I like to pre-watch TV shows and pre-play games before handing them off to my kids. This makes sure that everything they see is developmentally appropriate and safe. I love to give my kids a good mix of “throwbacks” and modern pieces.

Some of our household favorites are: 

  • Bluey
  • We Bare Bears
  • The Adventures of Arthur
  • Clifford the Big Red Dog
  • The Berenstain Bears
  • Curious George

I also give my four-year-old access to:

  • Minecraft (local only, not online play)
  • Spyro 
  • Disneyland Adventures
  • The Unicorn Princess

Try Old and New Hobbies

New hobbies are usually the boost of serotonin you need to be a happy parent, so you have the patience and kindness to have a good day with your kids. This is your reset time. 

Take your kids with you, go solo, or with a group of friends; just make sure you go! 

Hobbies for Homesteaders to Try

  • Needlework. This is a really broad subject that you’ll probably find something within it that you like. Mending clothes, making clothing, quilting, and embroidering are enjoyable, and you may be able to do them while watching your kids. Reupholstery is another strong skill to have. 
  • Hiking or jogging. Not only does this one keep you in great shape, but it can do a world of good for your homestead. Hiking helps you keep tabs on your surroundings (and fencing) and leads to hunting and foraging if you want.
  • Horseback riding. This keeps you and your horses, mules, or donkeys in great shape while reaping all the benefits of hiking, like hunting and foraging.  I particularly love this one because you cover a lot of miles relatively quickly, and it helps you regularly map out your surroundings.

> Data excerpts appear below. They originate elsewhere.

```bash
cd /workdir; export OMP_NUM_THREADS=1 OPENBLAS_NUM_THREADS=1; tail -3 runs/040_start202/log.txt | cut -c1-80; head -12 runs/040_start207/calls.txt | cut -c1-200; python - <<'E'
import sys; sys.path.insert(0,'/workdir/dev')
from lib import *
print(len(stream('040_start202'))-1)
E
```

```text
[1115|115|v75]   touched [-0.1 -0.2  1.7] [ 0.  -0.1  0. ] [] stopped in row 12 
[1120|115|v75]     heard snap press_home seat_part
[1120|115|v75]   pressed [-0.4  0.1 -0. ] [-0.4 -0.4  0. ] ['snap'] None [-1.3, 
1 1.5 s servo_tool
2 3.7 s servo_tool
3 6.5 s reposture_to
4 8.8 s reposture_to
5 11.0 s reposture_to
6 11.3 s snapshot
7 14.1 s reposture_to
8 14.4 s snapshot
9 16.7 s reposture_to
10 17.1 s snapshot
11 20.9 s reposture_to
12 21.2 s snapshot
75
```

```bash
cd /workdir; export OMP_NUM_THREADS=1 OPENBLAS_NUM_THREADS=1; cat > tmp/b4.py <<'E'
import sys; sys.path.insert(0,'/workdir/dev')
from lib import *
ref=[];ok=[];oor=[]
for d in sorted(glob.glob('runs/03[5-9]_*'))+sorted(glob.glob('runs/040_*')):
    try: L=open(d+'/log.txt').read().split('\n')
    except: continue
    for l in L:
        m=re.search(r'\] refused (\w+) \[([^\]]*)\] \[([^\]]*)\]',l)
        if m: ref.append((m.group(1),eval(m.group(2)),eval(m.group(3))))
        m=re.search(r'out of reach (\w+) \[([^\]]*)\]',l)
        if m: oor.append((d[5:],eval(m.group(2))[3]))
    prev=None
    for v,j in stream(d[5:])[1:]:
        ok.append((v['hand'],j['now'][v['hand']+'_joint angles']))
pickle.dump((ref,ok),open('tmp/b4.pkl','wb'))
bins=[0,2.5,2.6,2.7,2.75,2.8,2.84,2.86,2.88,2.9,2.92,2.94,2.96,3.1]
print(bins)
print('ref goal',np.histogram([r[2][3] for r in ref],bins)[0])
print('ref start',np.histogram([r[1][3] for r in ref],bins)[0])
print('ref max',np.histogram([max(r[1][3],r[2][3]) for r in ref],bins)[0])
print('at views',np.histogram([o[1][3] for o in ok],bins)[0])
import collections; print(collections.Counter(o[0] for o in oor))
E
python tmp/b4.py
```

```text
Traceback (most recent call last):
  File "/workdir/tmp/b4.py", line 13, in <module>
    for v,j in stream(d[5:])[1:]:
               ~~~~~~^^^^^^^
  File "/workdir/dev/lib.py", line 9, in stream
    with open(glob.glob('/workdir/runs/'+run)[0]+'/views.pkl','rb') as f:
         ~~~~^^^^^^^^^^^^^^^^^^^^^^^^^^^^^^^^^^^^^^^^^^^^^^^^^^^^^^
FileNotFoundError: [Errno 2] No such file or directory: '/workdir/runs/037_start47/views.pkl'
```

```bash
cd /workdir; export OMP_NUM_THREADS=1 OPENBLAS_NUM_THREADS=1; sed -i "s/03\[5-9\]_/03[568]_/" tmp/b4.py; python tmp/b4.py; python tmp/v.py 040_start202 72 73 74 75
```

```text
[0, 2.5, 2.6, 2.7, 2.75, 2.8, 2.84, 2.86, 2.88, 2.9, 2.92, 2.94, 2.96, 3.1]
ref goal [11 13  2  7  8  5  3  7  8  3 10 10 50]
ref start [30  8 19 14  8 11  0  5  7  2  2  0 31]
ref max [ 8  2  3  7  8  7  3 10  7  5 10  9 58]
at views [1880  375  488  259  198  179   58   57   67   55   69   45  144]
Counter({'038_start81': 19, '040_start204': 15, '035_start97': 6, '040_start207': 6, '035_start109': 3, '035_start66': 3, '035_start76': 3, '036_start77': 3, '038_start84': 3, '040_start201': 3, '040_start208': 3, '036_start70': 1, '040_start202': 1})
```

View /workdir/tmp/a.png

If you’re fortunate to live near a national forest or another type of public land, this is a great hobby to get into. You can also tie this into other productive activities like working and driving cattle, which is still alive and well in the western states.
  • Lifting weights. This is another favorite of mine that I make time for five days a week. I have to be in good health to be a good mother and homesteader; this is a tool for that. It also makes my homestead-building projects go by much easier– not being as limited by my body is wildly gratifying and a real asset to have. 
  • Photography. Having a homestead lends you the unique opportunity to take some truly stunning photos. While we’re on the topic, check out what The Homestead Chronicle’s Kayla is up to in her photography business! 
  • Crocheting and knitting. I couldn’t do these around my toddlers when they were younger because they were too interested and got tangled up in the yarn– but I know several women with kids both younger and older than mine who never had any issues. It’s worth a try if it interests you. 
  • Reading. You can learn so much from books, both fiction and nonfiction, as a homesteader. Try to get a good mix of both– you’ll be amazed at how relaxing it is while being equally educational (and entertaining). 
  • Tanning hides/making pelts. You can use these for your own use, or sell them for a profit. Most homesteaders are already harvesting animals like cattle, deer, rabbits, or even bears– don’t let the pelt or leather go to waste! 
  • Leatherwork. You can use leather, hides, or pelts to create amazing works of art, clothing, and homesteading tools like rifle slings, saddles, or knife holders. 
  • Blacksmithing. You can create lots of useful tools for your homestead, or do a massive service for your equine and community if you combine it with becoming a farrier. 
  • Woodworking. This is perfect as a hobby on its own, or it can be a pretty lucrative side hustle. 
  • Soapmaking. 
  • Jewelry making. 
  • Cheesemaking. 
  • Arts, like painting, drawing, glass crafting, pottery, or wood carving. 
  • Writing. You can journal, blog, write a book, tell amazing stories, or even turn this into a career. 
  • Beekeep. This helps your garden, and your community, creates amazing products like honey and beeswax, and leads to other fun hobbies like candle or soap making. 
  • Make candles or soap. Use these for your homestead, or sell them to people in your community (or online). Candles and soap are necessities that feel downright luxurious, which is why so many of us just adore these handmade products. 
  • Train dairy animals. If you have the gift of training goats or cattle to stand still and tolerate being milked, you can share this with others while making a decent source of income. Not everyone (myself included) is good at teaching dairy animals to stand to be milked. I would have LOVED to outsource this one to someone else! 
  • Train dogs. You can raise and train dogs for many applications, all of which are beneficial in different ways. One of the most prominently homestead-related though is teaching livestock guardian dogs how to do their jobs. 
  • Antiquing and upcycling. I think you can piece together how this hobby can help your homestead out while also saving money. 
  • Reloading ammo. This is one of my husband’s hobbies that is very satisfying to do and watch. It takes a bit of equipment to get into, and you should be cautious to follow instructions carefully so it’s safe, but it has great potential to bring you lots of joy while saving you money. 
  • Search and rescue/forestry work. These are not really child-friendly, but if you have the ability to take time away from the kids, this is a great way to get in some adventure and excitement on your own while really helping out your community. 
  • Developing recipes. Of course baking and cooking are great hobbies, but so is creating brand-new recipes! I occasionally do this for some of my writing clients, and it is truly a joy to work on. 
  • Drying or preserving flowers. This is a great way to keep your home feeling cheery all year long, and it would be easy to turn into a side business if you wanted. 
  • Hunting and fishing. 
  • Kayaking, swimming, canoeing, rafting. 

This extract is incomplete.